When the housing bubble burst all over America, California had already slid into a recessionary mode not seen since the Great Depression of 1929. Without doubt , unparalleled greed of Wall Street honchos who sold exotic loans packaged as derivatives to all and sundry has been more than responsible for the present economic downturn. It has been the failure of even government backed entities like Freddie Mac and Fannie Mae whose indiscriminate cheap loans at almost nil interest without checking the antecedents of its customers has been more than responsible for the entire mess.
But none of the states have been hit as badly as has been California because of its service industry dominated economy. Oil too has played a major role in the current recession. According to Professor Hamilton whenever global oil prices have spurted, recession has followed (2) and the oil price hike over the years 2007-2008 have in a large way contributed to the present recession.
In conclusion it can be reiterated that the current economic recession in California has a number of causes. The closure of defense and aerospace industry after the Cold War caused severe losses not only in the primary sector but also the tertiary sector. The wasteful programs initiated by the Davis administration resulted in billions of dollars deficit from which the state has not been able to recover. The dotcom bust of the 1990s added to the woes.
High oil prices coupled with unscrupulous manipulation by private players further accentuated the economic worries. A drought in the North West leading to a drop in hydroelectricity capacity further added to the state’s energy bill. Finally, the overwhelming greed of Wall Street executives in selling toxic loans and looking for quick money drove the final nail in the coffin of the state’s treasury chest. California will now take a long time to recover from its present downturn.

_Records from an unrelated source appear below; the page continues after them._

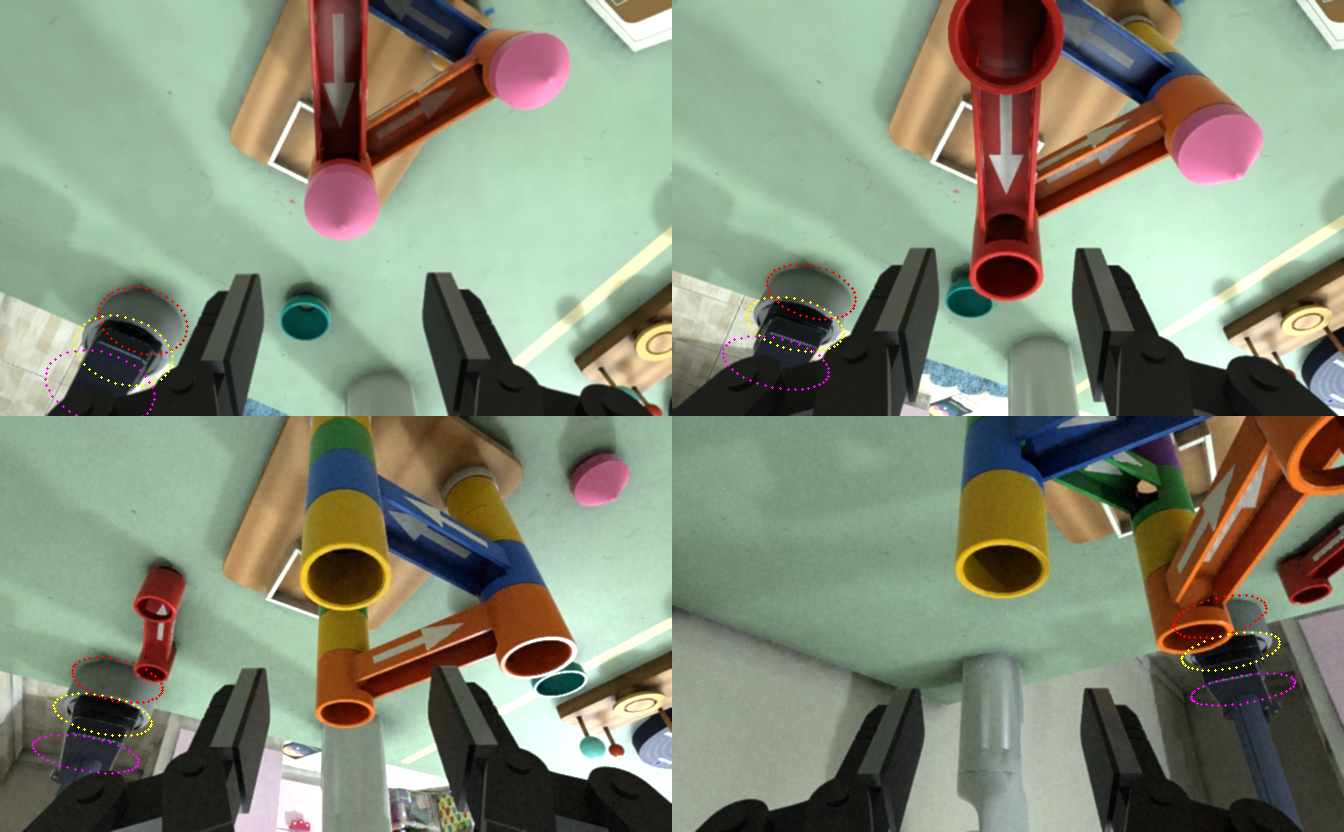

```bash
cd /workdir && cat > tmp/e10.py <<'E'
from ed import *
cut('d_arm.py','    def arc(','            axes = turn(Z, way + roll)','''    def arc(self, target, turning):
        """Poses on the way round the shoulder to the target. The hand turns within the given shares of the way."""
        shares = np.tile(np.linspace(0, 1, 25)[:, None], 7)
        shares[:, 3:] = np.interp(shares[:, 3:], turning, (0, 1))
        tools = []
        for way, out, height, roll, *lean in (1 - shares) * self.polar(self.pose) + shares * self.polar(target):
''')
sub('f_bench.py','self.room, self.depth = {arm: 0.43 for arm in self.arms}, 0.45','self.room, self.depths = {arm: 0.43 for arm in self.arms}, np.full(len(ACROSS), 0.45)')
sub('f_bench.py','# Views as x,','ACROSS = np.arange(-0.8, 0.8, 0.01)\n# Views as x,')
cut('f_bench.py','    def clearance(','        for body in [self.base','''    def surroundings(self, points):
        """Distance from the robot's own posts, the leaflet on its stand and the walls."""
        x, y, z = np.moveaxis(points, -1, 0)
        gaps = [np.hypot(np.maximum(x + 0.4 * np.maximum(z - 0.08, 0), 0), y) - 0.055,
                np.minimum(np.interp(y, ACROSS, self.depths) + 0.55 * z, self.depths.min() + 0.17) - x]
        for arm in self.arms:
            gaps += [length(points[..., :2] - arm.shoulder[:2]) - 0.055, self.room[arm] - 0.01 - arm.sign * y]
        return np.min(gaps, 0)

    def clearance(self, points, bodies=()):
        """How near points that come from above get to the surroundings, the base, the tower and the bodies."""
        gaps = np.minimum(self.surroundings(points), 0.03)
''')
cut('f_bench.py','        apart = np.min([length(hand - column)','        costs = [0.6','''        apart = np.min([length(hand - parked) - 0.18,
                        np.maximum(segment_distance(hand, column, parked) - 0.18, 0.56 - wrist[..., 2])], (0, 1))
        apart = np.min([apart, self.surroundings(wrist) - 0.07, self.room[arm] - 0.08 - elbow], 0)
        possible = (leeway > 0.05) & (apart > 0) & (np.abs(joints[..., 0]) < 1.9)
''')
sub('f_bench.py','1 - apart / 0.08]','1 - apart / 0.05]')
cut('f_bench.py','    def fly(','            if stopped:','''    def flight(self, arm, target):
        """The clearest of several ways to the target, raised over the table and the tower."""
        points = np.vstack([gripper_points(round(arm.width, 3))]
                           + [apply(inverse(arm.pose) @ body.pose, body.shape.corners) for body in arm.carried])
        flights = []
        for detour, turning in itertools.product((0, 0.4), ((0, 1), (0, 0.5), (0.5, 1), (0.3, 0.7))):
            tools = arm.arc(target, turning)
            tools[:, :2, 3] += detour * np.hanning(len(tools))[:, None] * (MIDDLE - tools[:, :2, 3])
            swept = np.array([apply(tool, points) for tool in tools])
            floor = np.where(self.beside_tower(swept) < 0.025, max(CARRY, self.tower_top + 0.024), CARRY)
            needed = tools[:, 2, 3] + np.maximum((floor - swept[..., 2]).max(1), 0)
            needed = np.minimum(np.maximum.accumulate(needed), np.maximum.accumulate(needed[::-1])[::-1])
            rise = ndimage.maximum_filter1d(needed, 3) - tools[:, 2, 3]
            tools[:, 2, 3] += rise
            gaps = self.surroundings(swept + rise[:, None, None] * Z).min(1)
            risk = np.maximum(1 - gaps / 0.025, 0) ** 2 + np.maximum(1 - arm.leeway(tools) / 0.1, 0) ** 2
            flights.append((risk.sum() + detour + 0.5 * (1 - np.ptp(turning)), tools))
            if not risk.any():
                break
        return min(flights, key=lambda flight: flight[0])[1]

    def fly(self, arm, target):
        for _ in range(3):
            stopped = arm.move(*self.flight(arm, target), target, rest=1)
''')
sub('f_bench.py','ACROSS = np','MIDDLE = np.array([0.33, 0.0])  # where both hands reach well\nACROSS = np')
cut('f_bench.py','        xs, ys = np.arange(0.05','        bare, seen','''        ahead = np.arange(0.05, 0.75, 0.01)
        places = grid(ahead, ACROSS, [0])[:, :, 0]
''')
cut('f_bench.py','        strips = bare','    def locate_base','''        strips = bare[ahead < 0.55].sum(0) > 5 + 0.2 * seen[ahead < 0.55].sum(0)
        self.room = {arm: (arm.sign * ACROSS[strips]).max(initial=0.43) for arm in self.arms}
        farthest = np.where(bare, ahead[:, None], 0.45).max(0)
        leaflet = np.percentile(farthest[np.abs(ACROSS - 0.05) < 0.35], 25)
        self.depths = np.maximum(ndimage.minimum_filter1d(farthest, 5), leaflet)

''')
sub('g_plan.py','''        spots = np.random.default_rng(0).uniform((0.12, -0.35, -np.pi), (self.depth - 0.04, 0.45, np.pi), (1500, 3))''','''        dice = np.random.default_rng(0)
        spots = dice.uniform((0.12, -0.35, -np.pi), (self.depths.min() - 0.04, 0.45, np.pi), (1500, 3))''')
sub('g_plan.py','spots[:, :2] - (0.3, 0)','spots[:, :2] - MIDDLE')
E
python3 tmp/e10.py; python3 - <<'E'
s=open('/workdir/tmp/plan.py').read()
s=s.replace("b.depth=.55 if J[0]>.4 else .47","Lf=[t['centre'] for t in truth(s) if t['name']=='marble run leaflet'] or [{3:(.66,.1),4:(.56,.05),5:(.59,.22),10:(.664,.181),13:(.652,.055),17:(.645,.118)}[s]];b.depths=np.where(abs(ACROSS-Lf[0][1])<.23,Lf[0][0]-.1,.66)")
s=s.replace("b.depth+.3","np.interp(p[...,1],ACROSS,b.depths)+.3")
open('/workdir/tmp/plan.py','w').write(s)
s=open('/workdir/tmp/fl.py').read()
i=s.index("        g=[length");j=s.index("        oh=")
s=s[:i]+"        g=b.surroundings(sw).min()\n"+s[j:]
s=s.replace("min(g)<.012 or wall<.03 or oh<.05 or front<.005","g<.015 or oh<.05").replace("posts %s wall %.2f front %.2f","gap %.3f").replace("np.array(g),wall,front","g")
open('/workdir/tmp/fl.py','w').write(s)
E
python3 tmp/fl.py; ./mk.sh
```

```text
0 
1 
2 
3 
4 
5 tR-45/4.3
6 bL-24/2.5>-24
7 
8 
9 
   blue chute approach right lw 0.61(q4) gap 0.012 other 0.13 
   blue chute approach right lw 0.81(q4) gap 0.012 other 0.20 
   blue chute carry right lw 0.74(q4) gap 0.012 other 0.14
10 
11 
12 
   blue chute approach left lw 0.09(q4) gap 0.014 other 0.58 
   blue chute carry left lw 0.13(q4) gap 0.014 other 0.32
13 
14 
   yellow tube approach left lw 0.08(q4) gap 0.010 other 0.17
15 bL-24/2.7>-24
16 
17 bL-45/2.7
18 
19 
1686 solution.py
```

Aversa, Jeannine. “Job losses up in 44 states as recession drags on.” 2009. Washington Post online. Web.
Gerston, Larry N and Terry Christensen. Recall! NY: M.E. Sharpe, 2004.
Hamilton, James D. “The Economic Consequences of Rising Oil Prices.” 2009. The Washington Post online. Web.
Myers, Dowell. Immigrants and boomers: forging a new social contract for the future of America. NY: Russell Sage Foundation, 2007.
Schrag, Peter. California: America’s High-Stakes Experiment. Berkeley: University of California Press, 2008.
UCLA Anderson. “Economy situation doesn’t meet definition of ‘true’ recession.” 2008. Web.
Walker, Barbara. “The Realities Of Recession in California.” 2008. Web.